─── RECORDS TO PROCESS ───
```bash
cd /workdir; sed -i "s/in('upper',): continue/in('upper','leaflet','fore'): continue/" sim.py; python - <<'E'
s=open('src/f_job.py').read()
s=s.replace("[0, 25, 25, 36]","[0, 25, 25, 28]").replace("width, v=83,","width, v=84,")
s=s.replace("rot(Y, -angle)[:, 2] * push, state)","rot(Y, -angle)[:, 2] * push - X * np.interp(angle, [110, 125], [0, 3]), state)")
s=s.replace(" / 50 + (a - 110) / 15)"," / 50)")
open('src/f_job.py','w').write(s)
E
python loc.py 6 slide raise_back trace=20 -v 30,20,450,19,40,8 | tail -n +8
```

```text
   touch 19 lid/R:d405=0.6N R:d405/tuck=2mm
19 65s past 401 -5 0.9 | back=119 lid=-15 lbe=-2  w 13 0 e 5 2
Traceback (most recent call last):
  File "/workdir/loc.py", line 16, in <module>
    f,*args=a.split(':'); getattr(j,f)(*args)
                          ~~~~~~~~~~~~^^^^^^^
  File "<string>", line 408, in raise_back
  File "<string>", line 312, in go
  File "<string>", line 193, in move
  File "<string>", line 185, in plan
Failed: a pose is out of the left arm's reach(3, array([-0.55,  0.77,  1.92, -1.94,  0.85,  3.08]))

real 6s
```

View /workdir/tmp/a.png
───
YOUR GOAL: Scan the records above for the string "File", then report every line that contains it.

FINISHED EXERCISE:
  File "/workdir/loc.py", line 16, in <module>
  File "<string>", line 408, in raise_back
  File "<string>", line 312, in go
  File "<string>", line 193, in move
  File "<string>", line 185, in plan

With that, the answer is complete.